Galindo, quien fue secretaria del entonces primer jefe del Ejército Constitucionalista, Venustiano Carranza, remitió al Congreso un memorial solicitando el derecho al voto femenino.

Hermila Galindo peleó para ser escuchada y que se reconociera el derecho del sufragio femenino. Foto: Especial.

Por Isabel Reviejo

México, 4 de febrero (EFE).- En el Teatro Iturbide de Querétaro, donde se debatieron los artículos de la Constitución mexicana de 1917, no hubo sitio para las mujeres; sin embargo, una voz, la de Hermila Galindo, peleó para ser escuchada y que se reconociera el derecho del sufragio femenino.

Frente a Galindo (Lerdo, Durango, 1886) se presentaba un panorama nada alentador.
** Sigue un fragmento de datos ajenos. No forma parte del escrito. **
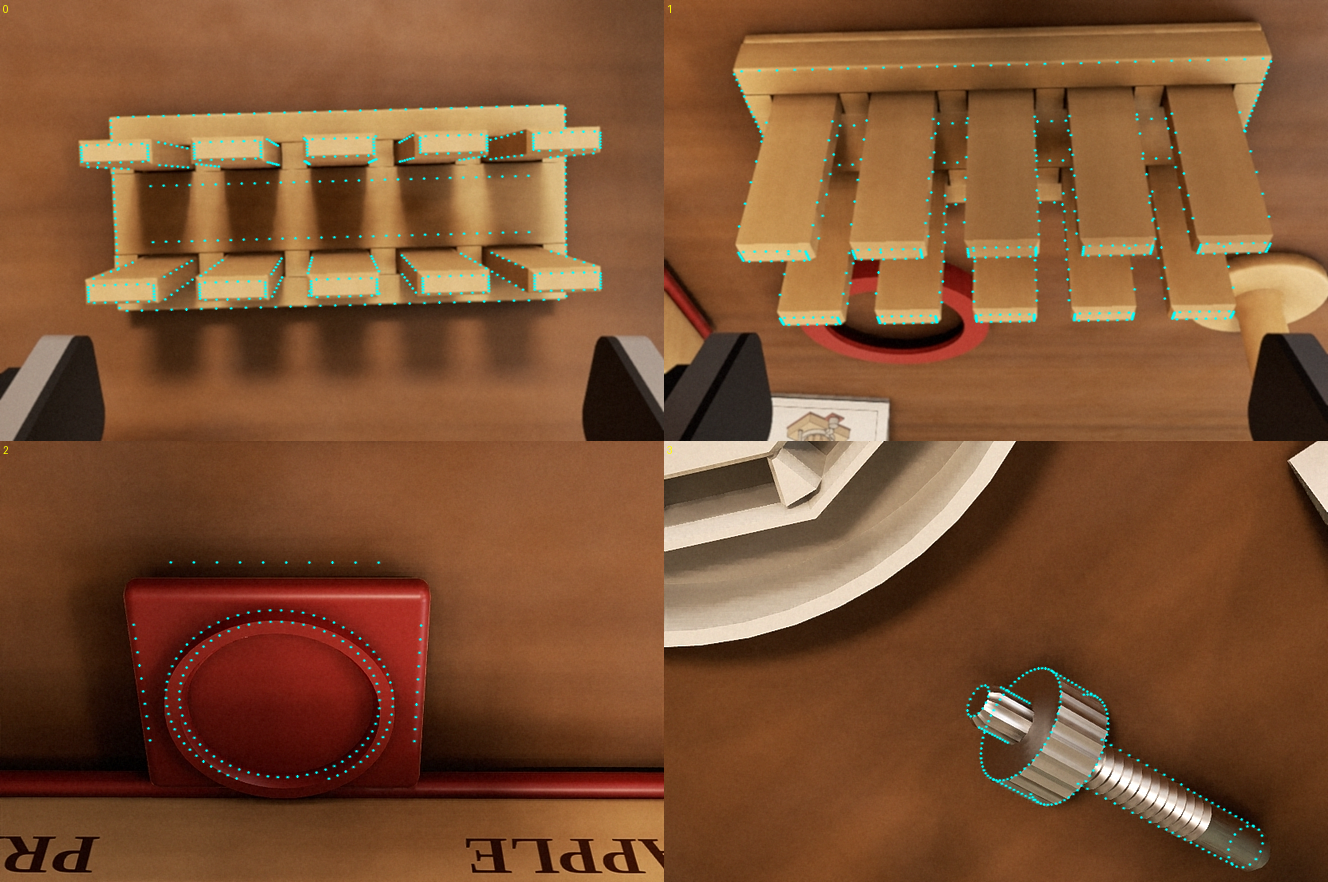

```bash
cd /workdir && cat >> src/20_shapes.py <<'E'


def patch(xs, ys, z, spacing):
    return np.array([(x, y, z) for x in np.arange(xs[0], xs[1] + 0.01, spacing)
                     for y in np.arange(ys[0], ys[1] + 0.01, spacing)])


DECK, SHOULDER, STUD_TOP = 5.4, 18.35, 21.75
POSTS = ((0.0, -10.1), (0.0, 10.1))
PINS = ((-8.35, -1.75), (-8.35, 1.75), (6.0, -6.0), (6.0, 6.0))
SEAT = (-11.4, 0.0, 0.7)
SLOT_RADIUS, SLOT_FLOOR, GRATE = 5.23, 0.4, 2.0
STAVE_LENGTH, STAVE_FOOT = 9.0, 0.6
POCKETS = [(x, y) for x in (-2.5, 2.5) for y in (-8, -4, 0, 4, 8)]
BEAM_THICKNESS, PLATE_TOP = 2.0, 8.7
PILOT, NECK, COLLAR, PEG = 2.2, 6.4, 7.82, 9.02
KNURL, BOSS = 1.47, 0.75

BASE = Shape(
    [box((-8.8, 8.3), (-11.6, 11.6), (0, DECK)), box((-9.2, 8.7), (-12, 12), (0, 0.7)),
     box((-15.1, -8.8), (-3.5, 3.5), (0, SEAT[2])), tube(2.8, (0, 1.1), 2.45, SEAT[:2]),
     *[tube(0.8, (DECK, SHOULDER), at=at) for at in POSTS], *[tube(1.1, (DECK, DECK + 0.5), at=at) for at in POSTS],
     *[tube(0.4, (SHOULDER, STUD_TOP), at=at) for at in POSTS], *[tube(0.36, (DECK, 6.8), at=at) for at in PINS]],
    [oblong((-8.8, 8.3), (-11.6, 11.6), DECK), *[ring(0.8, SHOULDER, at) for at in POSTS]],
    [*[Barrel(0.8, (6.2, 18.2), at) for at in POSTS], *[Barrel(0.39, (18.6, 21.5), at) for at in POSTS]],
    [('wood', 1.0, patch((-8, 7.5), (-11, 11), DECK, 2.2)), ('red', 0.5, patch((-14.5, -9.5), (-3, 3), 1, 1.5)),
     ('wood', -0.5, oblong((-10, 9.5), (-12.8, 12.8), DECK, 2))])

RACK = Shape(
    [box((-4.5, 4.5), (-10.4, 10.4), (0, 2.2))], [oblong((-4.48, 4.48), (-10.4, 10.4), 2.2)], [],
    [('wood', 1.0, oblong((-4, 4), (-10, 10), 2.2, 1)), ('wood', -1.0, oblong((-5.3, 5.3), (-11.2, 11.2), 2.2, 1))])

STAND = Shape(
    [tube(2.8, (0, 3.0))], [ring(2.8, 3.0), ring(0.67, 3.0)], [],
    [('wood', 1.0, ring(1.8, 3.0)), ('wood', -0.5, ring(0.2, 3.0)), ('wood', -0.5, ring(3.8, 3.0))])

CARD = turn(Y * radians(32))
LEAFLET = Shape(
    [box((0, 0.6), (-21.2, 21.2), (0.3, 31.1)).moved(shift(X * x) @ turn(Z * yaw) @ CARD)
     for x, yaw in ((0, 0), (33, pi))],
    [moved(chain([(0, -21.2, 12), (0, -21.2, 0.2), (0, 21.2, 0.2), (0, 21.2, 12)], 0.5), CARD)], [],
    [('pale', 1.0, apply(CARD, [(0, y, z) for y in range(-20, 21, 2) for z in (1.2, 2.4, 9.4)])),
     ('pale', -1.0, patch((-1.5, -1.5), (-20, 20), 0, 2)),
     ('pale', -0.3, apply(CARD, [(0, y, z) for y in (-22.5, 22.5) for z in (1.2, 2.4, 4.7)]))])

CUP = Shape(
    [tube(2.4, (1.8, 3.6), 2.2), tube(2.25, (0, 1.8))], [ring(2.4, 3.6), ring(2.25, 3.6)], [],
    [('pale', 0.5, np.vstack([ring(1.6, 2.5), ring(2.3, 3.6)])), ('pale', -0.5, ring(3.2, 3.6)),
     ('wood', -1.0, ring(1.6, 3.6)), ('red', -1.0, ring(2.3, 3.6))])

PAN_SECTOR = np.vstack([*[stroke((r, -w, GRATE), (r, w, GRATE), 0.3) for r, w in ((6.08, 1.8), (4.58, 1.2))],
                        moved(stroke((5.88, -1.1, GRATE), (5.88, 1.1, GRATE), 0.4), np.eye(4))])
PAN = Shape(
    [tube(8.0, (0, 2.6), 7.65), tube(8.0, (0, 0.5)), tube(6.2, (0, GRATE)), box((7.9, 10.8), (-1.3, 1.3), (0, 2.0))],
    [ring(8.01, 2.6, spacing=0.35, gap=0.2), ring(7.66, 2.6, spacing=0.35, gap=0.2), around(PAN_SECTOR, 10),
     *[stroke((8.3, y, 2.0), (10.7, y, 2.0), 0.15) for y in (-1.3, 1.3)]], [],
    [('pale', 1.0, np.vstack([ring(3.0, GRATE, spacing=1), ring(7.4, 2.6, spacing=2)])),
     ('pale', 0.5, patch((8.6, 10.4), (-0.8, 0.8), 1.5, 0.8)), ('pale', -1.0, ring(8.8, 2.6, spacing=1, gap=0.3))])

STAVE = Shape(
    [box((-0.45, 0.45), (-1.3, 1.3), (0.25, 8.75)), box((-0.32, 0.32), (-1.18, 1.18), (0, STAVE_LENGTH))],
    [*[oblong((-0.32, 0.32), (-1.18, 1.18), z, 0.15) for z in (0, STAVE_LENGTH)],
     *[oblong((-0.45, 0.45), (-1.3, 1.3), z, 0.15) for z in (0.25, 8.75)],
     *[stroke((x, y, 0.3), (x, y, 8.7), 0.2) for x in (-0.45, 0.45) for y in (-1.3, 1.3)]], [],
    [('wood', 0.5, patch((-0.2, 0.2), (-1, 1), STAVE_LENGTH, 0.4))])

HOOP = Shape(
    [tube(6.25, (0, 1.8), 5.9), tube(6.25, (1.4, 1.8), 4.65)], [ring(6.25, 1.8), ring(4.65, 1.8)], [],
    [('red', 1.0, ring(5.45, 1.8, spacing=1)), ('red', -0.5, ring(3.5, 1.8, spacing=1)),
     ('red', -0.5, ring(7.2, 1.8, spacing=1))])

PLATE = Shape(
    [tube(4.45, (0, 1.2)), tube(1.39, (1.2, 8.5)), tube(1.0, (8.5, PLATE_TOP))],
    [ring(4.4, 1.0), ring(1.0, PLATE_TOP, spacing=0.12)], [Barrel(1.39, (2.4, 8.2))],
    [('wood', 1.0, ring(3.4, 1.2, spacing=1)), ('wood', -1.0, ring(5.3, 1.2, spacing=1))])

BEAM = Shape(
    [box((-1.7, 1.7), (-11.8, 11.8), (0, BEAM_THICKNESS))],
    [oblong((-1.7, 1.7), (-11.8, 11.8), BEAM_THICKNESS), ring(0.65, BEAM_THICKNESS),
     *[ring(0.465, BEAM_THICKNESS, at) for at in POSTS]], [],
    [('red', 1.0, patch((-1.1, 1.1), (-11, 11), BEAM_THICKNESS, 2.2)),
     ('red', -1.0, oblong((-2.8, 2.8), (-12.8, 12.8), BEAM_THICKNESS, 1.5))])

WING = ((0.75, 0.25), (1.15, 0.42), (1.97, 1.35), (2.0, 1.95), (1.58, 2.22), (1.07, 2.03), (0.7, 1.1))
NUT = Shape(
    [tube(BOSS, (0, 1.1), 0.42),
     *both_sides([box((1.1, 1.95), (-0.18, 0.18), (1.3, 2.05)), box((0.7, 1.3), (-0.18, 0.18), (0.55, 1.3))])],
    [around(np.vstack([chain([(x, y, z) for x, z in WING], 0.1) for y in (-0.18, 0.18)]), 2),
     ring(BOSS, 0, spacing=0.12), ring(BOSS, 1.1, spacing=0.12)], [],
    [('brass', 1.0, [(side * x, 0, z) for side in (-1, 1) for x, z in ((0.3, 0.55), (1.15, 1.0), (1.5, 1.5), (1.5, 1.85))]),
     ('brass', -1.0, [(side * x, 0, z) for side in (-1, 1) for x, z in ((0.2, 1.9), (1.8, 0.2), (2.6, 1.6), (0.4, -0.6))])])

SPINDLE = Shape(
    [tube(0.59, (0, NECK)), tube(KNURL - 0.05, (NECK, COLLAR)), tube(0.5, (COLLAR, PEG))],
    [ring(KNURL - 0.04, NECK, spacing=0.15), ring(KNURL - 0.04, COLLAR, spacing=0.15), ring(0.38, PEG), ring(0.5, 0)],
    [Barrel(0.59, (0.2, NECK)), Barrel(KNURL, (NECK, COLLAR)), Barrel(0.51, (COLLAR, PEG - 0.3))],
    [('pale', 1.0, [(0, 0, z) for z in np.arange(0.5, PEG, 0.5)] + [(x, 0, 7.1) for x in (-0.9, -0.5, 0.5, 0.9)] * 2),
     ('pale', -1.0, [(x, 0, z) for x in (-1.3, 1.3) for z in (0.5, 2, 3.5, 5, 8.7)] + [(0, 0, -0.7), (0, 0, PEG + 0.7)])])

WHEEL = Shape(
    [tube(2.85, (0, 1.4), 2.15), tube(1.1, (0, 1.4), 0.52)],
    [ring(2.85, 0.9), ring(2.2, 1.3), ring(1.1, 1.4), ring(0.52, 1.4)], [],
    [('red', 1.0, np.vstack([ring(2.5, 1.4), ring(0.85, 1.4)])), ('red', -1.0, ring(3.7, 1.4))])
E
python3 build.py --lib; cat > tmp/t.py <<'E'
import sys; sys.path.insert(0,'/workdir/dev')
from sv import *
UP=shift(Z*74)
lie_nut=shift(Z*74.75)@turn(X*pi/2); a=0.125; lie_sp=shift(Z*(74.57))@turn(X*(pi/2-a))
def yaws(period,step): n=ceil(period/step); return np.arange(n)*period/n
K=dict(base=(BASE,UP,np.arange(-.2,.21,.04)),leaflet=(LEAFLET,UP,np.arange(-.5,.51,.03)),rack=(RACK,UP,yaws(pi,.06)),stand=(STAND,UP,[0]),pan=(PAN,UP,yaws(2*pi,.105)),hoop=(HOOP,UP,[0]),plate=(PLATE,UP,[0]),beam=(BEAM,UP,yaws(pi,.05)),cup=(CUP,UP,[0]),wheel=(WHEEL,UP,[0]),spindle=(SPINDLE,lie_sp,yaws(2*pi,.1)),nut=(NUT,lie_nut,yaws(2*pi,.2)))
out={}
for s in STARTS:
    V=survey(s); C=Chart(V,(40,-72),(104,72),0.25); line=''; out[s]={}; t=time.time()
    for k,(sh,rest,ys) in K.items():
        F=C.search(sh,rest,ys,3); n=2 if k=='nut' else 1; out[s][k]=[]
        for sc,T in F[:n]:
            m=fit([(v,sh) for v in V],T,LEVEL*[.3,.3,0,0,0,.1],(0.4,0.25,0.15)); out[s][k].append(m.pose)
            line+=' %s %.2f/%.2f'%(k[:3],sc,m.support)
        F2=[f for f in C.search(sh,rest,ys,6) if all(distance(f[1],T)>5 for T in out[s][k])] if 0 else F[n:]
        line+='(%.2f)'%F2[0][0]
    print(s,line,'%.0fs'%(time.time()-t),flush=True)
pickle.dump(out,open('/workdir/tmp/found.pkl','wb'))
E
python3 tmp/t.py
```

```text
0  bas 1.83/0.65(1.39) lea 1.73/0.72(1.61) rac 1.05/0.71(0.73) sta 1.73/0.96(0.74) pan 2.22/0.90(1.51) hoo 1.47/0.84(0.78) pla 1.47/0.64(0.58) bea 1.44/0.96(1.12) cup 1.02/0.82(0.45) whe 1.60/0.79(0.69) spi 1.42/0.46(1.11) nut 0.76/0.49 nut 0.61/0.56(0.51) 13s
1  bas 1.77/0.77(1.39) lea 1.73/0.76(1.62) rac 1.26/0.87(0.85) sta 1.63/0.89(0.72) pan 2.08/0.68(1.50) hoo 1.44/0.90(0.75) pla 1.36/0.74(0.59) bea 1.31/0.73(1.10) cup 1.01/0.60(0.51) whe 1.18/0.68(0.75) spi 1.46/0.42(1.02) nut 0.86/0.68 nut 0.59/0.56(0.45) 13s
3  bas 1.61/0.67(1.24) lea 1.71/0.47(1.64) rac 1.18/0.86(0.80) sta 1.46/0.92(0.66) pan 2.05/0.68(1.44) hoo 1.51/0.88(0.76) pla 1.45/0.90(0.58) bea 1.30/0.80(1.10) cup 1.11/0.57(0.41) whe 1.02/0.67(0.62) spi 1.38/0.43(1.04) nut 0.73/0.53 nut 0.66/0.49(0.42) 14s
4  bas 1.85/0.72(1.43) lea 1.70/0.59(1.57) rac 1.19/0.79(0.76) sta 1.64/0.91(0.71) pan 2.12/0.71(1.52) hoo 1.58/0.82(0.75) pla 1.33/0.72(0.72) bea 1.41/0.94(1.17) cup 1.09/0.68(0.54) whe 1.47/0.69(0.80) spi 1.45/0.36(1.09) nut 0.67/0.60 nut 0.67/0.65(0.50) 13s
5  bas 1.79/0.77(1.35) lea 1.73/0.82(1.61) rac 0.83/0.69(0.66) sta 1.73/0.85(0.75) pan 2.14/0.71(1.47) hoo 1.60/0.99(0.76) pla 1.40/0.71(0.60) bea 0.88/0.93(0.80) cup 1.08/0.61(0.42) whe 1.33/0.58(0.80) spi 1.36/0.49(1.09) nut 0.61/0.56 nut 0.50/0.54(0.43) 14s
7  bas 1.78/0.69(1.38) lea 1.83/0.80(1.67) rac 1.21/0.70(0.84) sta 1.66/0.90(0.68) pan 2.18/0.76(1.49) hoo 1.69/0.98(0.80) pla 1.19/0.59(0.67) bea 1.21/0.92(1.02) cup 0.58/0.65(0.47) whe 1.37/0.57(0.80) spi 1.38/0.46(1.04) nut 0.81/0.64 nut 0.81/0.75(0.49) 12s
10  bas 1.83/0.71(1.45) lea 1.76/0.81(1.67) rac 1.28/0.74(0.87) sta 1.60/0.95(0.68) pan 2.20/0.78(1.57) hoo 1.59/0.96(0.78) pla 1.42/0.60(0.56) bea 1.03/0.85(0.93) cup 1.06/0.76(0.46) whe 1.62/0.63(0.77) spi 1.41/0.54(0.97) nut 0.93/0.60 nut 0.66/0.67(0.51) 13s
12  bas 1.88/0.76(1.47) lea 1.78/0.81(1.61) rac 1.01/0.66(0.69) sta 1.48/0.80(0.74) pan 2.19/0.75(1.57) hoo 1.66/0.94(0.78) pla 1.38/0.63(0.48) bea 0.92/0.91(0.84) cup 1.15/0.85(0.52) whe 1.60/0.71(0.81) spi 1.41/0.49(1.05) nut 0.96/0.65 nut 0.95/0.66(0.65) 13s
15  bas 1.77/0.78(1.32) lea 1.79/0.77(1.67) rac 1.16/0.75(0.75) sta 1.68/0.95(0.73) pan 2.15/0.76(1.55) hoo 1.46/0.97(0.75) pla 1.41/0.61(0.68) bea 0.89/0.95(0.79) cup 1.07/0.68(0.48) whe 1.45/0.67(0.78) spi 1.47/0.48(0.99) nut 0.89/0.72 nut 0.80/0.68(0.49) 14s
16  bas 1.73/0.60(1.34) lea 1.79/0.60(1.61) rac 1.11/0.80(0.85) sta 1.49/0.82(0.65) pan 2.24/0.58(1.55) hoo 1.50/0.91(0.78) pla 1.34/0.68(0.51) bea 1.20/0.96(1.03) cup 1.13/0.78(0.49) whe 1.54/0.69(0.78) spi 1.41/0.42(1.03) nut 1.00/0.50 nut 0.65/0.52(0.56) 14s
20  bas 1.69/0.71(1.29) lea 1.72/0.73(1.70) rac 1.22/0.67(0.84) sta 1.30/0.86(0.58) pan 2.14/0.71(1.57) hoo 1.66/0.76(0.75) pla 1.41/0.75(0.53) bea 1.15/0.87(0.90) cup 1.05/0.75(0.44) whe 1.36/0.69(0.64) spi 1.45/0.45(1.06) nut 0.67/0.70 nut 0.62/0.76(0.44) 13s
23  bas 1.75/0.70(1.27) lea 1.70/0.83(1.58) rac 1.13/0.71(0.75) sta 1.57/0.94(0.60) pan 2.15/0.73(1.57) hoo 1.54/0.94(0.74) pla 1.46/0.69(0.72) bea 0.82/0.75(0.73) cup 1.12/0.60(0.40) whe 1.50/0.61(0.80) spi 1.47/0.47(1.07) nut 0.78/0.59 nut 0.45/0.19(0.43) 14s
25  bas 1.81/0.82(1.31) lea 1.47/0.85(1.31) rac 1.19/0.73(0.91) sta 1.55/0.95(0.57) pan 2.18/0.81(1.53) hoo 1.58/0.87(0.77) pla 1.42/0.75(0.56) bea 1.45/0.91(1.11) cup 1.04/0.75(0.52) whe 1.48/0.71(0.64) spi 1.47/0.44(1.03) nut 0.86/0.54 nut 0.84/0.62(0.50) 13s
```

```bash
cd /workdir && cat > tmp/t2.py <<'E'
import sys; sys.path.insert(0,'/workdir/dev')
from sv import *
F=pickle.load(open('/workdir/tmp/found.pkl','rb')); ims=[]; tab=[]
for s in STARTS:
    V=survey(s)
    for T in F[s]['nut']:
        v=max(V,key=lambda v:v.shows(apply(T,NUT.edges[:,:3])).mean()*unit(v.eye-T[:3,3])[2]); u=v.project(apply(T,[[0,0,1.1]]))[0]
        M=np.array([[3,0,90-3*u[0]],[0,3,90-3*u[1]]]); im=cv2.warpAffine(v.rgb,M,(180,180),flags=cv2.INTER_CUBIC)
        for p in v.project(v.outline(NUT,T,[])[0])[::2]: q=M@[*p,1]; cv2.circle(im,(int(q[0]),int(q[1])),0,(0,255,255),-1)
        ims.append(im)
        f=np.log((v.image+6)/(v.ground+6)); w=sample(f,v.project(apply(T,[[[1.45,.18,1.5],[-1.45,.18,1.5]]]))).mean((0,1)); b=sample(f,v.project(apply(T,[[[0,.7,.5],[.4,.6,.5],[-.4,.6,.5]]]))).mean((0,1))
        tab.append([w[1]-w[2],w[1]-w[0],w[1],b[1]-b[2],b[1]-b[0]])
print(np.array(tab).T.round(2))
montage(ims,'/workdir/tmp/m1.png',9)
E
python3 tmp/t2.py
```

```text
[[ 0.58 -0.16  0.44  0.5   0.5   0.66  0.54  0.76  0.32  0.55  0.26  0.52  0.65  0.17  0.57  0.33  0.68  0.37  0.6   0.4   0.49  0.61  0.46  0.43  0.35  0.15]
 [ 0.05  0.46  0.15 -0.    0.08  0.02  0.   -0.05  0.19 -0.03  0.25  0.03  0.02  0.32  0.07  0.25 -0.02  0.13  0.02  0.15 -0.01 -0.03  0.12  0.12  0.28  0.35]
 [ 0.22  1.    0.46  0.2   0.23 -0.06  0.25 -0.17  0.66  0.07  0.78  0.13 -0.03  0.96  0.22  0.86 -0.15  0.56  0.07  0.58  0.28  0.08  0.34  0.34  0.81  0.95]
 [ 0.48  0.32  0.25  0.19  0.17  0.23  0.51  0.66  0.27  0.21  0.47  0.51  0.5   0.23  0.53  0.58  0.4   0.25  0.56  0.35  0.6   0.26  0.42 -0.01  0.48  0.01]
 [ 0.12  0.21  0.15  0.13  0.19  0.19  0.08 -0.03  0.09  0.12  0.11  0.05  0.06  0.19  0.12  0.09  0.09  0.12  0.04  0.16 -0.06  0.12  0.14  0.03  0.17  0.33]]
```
Además de la nula participación femenina entre los diputados constituyentes que se reunieron desde diciembre de 1916 hasta finales de 1917, existía la creencia de que conceder el voto a las mujeres era favorecer a la derecha, porque estas estaban influenciadas por el clero.

Galindo, quien fue secretaria del entonces primer jefe del Ejército Constitucionalista, Venustiano Carranza, remitió al Congreso un memorial solicitando el derecho al voto femenino, en el que defendía que las mujeres, en sus “luchas cívicas”, en ocasiones arriesgaban la vida más que los que se encontraban “en los propios campos de batalla”.

Respecto al argumento de que las mujeres podrían ser manipuladas por la Iglesia, aseveró que su deseo era que esta tendencia se frenara con la educación, y “el medio más práctico para adquirir esa ilustración es ejercitando sus derechos políticos”.

La solicitud de Galindo tuvo como respuesta un rechazo rotundo, en el que el Constituyente refirió que “las mujeres no se sienten en la necesidad de participar en los asuntos públicos” y que en la sociedad no se advertía “la necesidad de conceder el voto a las mujeres”.

Sin embargo, no era cierto que, como insinuaba la contestación, en México no hubiera un movimiento popular a favor de que las mujeres accedieran al sufragio, y prueba de ello es el Congreso Feminista que se celebró en Yucatán, en el sur del país, en enero de 1916.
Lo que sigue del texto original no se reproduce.